IMHO, this guy is 6 different kinds of crazy. Parallelism is of course more efficient. Parallel algorithms are about determining which steps in an algorithm can be executed independently of one another to take full advantage of multiple CPUs. Some algorithms can be decomposed this way, some can't. As we hit the upper limit of single processing we have to scale out into multiple cores to get more speed. My impression was this guy never really understood how parallel algorithms work, so he decided to hate them.

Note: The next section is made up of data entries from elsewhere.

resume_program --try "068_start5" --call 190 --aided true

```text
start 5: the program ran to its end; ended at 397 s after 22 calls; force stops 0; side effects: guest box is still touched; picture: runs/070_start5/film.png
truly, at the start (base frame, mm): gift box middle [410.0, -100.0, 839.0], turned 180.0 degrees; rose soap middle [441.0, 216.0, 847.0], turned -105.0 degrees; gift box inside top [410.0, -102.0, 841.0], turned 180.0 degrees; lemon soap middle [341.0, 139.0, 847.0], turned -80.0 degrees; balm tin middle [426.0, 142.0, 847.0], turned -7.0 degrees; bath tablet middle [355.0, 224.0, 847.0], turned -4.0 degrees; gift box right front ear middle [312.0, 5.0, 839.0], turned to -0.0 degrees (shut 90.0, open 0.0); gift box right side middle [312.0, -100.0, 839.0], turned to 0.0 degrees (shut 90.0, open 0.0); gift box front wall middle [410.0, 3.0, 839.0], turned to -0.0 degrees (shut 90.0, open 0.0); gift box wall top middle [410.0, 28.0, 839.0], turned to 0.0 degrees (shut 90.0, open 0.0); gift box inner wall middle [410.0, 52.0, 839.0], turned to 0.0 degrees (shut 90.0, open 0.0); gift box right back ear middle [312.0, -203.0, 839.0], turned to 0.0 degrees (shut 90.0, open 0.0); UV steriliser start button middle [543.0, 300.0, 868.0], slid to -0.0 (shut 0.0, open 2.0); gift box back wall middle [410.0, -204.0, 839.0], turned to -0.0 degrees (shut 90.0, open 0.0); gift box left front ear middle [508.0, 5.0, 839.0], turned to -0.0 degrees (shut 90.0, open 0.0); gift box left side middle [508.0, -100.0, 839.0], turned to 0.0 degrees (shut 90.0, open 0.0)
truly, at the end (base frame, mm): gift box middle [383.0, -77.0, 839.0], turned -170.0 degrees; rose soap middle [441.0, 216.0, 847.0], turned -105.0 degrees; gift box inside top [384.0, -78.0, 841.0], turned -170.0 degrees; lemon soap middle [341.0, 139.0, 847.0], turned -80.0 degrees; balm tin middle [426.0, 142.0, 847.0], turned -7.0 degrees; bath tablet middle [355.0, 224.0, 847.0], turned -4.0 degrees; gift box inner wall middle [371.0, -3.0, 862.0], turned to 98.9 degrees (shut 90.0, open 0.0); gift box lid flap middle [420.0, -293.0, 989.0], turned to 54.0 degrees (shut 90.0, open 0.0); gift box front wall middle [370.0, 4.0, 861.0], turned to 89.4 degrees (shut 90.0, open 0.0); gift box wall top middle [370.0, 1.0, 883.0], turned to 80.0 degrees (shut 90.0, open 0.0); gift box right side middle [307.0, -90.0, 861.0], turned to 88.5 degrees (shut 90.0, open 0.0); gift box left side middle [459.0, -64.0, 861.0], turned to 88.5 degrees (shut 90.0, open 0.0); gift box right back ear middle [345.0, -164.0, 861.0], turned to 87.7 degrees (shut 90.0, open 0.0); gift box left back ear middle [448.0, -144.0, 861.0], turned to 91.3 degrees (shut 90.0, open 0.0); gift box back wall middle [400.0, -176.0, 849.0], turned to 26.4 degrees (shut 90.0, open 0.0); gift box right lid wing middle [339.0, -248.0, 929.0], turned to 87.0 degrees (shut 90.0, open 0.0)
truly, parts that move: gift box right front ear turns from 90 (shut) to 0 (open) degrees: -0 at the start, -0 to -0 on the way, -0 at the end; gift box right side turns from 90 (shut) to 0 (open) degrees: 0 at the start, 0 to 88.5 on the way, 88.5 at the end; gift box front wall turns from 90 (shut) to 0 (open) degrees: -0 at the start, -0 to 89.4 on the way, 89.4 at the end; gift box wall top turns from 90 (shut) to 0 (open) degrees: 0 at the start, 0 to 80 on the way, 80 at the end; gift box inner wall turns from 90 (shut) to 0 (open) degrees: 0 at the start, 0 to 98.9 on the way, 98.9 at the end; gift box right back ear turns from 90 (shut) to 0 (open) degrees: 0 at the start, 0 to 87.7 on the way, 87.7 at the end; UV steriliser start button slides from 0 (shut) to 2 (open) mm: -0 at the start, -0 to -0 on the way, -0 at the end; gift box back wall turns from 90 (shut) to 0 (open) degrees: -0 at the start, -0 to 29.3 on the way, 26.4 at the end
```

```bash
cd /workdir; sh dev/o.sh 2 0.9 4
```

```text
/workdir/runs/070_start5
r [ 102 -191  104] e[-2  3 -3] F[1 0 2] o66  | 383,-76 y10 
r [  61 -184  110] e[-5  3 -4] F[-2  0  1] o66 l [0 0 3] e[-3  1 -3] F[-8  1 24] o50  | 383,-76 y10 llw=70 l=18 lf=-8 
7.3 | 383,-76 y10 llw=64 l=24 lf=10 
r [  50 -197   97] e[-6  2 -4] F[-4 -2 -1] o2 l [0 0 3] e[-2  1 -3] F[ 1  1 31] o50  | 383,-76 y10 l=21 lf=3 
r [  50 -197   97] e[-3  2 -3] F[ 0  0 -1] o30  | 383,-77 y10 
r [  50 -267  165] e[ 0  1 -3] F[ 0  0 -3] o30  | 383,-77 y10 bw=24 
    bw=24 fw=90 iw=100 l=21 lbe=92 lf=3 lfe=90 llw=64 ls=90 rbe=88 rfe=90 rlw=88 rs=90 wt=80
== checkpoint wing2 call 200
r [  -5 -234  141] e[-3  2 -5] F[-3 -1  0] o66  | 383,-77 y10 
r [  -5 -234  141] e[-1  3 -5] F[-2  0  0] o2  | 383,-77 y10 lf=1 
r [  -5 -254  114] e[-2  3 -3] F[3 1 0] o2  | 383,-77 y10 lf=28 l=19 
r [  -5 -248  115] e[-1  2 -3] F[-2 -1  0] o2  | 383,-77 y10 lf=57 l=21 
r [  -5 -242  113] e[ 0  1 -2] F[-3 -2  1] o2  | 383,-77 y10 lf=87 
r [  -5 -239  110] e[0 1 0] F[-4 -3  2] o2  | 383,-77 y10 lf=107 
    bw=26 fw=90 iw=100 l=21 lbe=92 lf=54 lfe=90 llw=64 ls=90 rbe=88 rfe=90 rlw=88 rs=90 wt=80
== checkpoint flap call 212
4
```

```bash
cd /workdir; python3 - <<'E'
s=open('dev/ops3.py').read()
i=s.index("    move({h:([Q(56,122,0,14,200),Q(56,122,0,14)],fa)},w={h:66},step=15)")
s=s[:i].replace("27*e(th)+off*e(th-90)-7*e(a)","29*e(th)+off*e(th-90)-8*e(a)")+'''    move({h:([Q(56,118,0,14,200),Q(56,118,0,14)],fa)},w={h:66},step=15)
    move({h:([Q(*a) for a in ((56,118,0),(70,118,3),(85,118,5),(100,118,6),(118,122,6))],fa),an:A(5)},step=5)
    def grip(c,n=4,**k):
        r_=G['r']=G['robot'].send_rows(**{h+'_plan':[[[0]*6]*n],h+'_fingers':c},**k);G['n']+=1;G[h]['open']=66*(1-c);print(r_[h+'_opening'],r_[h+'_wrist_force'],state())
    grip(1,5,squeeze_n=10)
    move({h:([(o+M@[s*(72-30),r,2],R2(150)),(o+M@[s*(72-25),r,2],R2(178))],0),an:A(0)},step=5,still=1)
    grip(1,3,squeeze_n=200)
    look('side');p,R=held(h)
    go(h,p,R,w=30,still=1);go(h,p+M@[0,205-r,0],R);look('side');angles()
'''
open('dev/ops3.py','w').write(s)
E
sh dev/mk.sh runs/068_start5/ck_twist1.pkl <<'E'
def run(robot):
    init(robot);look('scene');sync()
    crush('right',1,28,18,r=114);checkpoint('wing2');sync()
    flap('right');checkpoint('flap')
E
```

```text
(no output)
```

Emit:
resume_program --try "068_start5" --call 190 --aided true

I don't think you really read the article since the author never said that parallelism is inefficient. He's saying, among other things, that decomposition (which you seem to favor) is not the right way to design parallel programs. In other words, if sequential objects are used to create sequential programs, it follows that parallel objects should be used to compose parallel programs. Sequential order thus becomes a consequence of signaling, i.e., communication between parallel objects.
The problem is coming up with these "parallel objects" through anything other than decomposition. For example, in the quick sort demo you linked to, his first step is to decompose quick sort into 5 sections which can run in parallel. But then in this article, he claims that decomposition is somehow "fake".
Message passing is a great idea, check out Erlang if you want more. Reading this guy's articles, it seems like he is half way towards something interesting, but has blown it all out of proportion. He's at war with his daemons, he even lists some of them on his "Enemies" page.
Very well put, I get the same impression about decomposition. The bottom line is each CPU core can execute some sequence of instructions. If there's more than one core, there can be more than one sequence. Threads are the best current abstraction for that, and this guy goes off on how threads are evil and all this. At the heart of it, there are no objects just data flowing from disk to ram to registers, calculations being performed in the core and data flowing back.
There are always monads in Haskell for really putting concurrency into the forefront...
It could really use some examples of what the hell he's talking about.
Wide ranging examples, too. I'm sure he could come up with one or two, but can he come up with a whole bunch, which span a reasonably wide swath of algorithm space?
Show me how to, say, invert a matrix, which is a possible-yet-annoyingly-hard problem to parallelize ordinarily, and I'll take it seriously.
If I understand correctly, the way to build a parallel system is to have everything concurrent by default and then specify the specific parts that are sequential. Just like to build a secure system, you have to disallow everything by default and then specify the specific operations that are allowed.
Sorta. I'd have preferred to see an example or two.
The problem is that "sequential" vs. "concurrent" isn't solely an implementaion choice. It's a property of the problem. Some problems are inherently sequential, and can't be meaningfully scaled to an arbitrary number of cores. So color me skeptical, basically. Concurrency is hard because it is hard. While there may be a paradigm out there that makes it less so, I'm going to need to see it in operation before I make any judgements.
In the frame of reference of the ants, all clocks agree with one another. This means that timing is global within their FOR. There is no problem in determining simultaneity because there is only one FOR in question. And even in multiple FORs, their relative speed would have to approach that of light for any ant to notice a difference between local times. Deny at your own detriment.
Frankly, I think you've brought up the speed of light as a distraction.
More interesting than whether they are moving at the same speed, is whether they are thinking at the same speed, particularly, whether they think with a common tick. Since time appears for the most part to be continuous, that's not going to get you a tick, nothing for the ants to synchronise their clocks to.
If being in the same frame of reference was enough, then you could just put two computers in the same room and call it a synchronised system.